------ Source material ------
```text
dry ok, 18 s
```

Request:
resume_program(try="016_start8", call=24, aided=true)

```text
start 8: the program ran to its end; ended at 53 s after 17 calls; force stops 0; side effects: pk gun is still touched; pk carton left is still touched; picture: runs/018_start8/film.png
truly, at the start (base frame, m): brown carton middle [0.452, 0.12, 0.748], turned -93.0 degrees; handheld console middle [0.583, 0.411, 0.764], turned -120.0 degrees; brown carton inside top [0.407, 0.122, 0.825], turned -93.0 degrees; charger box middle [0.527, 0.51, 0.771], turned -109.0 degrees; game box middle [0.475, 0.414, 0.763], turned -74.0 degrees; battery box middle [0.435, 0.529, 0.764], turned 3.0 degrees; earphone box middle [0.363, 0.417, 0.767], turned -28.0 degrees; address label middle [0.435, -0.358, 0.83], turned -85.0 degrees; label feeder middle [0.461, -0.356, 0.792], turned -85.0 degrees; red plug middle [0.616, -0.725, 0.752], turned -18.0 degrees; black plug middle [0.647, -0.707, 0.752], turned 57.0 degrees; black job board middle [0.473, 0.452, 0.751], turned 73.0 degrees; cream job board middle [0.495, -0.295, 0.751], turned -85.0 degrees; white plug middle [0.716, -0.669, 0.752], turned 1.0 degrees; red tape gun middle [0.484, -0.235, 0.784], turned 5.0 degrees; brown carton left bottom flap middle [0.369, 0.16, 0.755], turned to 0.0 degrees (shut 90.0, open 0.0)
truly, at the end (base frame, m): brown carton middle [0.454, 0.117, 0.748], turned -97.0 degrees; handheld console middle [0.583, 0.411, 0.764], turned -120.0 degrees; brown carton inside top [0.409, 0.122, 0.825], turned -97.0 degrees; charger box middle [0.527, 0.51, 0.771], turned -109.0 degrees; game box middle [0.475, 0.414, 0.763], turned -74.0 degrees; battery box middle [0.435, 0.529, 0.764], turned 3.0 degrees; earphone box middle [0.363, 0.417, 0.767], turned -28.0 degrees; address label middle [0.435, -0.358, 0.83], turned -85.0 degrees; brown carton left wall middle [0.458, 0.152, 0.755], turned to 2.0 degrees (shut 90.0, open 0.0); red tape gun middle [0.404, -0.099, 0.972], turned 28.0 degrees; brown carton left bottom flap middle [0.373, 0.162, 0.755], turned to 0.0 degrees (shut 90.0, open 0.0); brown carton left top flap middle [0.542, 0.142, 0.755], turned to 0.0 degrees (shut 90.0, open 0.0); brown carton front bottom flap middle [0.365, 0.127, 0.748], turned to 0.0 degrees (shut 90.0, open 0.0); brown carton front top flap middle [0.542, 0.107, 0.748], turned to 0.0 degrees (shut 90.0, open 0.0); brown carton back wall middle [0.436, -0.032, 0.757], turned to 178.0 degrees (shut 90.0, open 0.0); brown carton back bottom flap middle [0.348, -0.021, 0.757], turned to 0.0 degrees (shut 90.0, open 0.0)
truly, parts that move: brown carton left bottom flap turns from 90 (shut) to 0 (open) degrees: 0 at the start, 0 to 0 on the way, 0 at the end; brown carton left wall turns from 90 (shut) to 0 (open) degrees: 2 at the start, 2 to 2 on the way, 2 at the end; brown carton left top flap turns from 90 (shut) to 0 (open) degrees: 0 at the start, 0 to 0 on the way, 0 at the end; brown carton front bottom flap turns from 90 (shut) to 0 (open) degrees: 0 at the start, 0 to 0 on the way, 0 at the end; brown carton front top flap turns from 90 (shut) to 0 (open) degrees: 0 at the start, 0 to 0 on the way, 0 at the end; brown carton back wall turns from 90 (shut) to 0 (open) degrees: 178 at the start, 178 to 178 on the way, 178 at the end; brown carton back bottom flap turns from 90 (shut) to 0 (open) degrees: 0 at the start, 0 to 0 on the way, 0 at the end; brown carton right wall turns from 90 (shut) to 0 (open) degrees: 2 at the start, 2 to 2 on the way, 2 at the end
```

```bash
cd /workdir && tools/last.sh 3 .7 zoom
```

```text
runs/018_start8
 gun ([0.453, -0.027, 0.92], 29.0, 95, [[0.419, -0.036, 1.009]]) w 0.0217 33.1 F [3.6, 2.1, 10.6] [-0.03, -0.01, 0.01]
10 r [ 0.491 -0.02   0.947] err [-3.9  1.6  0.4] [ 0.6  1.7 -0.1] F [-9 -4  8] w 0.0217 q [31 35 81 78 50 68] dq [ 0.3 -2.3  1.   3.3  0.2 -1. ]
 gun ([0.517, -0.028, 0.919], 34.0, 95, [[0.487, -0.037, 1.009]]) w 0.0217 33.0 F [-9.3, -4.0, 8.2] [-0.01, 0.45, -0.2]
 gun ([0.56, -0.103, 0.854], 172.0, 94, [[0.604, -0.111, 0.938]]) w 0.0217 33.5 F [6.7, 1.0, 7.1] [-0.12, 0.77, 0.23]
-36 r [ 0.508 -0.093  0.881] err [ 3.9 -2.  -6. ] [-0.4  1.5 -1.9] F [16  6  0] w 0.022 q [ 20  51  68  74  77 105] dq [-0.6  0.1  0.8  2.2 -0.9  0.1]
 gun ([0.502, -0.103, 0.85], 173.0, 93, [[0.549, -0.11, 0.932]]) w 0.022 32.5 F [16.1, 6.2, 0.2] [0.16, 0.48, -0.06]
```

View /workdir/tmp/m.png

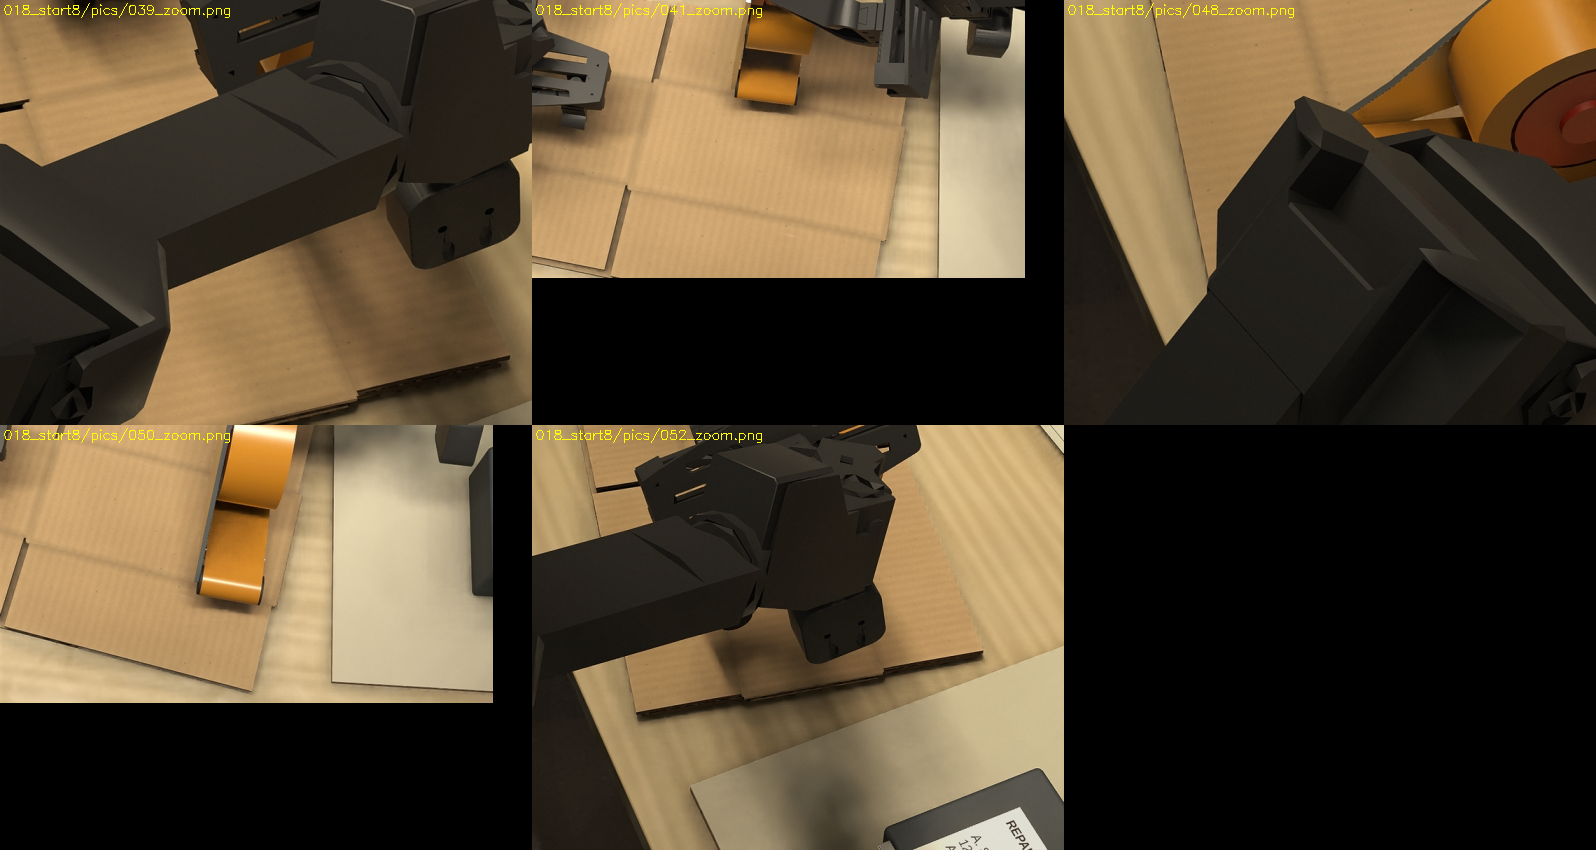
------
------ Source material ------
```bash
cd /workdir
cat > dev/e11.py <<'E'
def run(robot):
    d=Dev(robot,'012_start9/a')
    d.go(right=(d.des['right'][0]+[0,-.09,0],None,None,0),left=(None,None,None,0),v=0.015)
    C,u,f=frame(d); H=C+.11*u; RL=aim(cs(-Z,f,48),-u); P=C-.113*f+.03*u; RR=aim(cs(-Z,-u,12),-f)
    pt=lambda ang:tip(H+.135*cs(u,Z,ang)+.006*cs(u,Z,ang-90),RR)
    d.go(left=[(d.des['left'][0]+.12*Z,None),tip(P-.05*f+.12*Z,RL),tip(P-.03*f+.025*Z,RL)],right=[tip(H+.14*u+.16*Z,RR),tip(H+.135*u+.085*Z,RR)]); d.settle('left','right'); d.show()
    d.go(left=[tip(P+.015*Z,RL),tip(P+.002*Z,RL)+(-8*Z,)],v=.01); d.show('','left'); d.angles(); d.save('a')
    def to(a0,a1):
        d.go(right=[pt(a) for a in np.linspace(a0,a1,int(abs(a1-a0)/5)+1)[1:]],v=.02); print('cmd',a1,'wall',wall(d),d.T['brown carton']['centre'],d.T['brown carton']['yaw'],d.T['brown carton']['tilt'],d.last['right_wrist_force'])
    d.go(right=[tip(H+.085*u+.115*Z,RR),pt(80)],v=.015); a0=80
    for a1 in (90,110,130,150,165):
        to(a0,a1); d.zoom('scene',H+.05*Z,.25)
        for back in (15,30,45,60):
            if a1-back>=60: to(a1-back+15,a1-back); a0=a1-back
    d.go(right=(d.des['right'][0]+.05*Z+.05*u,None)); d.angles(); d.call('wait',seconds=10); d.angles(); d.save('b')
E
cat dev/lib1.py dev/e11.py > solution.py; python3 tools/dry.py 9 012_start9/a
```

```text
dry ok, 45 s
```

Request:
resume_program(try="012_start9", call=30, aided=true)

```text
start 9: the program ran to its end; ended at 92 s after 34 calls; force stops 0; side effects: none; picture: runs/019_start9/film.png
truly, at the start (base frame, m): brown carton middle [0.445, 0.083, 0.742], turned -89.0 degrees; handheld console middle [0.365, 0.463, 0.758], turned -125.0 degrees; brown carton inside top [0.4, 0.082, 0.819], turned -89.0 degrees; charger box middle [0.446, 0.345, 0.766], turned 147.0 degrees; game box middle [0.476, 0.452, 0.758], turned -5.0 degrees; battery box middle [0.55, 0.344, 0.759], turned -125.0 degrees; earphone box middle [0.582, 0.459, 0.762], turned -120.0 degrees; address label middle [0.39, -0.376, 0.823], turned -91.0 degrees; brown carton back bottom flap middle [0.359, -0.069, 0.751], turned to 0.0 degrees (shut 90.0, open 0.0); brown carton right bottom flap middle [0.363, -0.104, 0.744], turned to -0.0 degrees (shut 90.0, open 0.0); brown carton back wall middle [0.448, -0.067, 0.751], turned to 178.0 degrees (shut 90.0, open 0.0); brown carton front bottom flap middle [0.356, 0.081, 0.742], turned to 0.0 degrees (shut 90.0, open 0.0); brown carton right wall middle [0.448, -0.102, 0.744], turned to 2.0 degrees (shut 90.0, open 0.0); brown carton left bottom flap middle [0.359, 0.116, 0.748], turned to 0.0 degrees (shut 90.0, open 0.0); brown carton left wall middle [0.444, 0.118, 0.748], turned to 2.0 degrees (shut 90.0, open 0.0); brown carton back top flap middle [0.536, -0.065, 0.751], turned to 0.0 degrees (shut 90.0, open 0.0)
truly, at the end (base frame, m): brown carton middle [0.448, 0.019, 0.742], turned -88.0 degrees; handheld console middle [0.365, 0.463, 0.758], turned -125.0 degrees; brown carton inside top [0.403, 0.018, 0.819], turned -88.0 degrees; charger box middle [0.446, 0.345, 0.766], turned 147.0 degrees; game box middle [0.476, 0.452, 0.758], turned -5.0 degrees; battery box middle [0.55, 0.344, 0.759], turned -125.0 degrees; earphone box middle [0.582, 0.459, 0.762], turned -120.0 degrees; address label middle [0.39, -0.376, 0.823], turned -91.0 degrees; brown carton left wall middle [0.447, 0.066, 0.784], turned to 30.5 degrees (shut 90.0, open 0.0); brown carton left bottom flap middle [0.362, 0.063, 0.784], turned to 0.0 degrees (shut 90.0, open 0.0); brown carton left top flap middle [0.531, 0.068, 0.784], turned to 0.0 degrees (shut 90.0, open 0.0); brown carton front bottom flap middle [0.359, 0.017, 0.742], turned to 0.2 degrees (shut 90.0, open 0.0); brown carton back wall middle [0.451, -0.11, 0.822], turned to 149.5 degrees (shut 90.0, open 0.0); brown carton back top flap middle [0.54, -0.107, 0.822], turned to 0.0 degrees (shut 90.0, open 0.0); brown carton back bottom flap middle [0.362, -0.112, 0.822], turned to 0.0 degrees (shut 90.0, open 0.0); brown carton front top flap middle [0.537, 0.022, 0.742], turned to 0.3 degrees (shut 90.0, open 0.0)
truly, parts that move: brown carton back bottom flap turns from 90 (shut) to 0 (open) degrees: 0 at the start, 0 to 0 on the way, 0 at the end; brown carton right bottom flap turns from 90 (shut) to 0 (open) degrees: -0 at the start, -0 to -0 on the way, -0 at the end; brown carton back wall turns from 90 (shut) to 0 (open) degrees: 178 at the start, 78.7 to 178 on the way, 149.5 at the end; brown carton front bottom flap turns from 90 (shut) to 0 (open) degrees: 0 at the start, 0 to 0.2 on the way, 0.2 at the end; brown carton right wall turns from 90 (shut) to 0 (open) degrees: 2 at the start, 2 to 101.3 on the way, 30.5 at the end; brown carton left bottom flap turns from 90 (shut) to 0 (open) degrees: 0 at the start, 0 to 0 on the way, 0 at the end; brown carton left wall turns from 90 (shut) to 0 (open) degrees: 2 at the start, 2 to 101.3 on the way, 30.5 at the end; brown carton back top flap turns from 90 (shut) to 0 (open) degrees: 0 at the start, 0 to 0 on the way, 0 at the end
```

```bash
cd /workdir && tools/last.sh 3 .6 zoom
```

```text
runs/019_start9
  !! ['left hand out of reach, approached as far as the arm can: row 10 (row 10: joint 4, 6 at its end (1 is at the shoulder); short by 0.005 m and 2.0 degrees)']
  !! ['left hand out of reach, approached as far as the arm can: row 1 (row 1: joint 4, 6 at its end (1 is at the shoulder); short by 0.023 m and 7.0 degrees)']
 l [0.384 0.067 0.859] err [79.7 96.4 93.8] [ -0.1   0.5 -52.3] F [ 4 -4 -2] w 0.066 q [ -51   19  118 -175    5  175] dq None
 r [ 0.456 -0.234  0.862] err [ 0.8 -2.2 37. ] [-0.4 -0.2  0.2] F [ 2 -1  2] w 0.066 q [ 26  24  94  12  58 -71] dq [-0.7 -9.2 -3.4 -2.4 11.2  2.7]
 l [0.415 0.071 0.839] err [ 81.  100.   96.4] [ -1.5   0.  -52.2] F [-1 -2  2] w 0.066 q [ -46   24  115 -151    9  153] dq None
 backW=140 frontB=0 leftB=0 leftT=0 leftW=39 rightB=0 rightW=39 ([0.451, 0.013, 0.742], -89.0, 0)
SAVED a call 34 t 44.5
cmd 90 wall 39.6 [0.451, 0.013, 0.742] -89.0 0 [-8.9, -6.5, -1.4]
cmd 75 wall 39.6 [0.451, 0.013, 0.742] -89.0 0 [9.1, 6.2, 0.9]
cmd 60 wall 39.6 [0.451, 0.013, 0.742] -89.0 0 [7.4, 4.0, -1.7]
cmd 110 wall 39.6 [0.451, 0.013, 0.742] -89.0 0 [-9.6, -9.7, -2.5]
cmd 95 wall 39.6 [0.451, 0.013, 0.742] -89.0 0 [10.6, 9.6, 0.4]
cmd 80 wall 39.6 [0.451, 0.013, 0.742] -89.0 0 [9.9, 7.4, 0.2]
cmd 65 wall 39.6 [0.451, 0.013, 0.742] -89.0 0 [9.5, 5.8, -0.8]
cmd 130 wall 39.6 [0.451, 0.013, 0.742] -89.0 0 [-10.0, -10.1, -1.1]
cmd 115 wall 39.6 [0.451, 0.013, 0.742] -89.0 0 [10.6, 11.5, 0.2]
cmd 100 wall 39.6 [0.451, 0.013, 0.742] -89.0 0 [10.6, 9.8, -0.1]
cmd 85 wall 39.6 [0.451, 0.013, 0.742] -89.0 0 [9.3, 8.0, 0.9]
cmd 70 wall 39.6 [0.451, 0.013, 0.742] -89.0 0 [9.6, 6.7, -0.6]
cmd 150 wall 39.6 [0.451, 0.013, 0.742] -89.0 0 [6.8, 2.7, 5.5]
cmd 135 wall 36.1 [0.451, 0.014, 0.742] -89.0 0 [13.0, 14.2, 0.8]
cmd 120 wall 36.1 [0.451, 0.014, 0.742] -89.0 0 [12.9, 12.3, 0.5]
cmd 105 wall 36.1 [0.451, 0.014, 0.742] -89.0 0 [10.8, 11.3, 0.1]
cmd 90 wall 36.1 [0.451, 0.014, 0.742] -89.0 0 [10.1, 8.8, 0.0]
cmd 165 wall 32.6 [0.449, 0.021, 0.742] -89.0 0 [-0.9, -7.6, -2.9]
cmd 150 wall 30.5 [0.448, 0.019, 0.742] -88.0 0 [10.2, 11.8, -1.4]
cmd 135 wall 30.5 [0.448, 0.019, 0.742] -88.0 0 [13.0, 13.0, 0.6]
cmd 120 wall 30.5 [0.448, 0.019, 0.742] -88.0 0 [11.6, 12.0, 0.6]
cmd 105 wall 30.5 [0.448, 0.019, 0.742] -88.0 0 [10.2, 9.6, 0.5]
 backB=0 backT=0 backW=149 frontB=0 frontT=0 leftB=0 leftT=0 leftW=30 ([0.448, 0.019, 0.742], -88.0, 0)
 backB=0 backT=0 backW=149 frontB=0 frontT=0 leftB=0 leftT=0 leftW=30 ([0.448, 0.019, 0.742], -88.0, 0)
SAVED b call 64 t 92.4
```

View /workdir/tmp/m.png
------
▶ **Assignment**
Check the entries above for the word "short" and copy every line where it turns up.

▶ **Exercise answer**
  !! ['left hand out of reach, approached as far as the arm can: row 10 (row 10: joint 4, 6 at its end (1 is at the shoulder); short by 0.005 m and 2.0 degrees)']
  !! ['left hand out of reach, approached as far as the arm can: row 1 (row 1: joint 4, 6 at its end (1 is at the shoulder); short by 0.023 m and 7.0 degrees)']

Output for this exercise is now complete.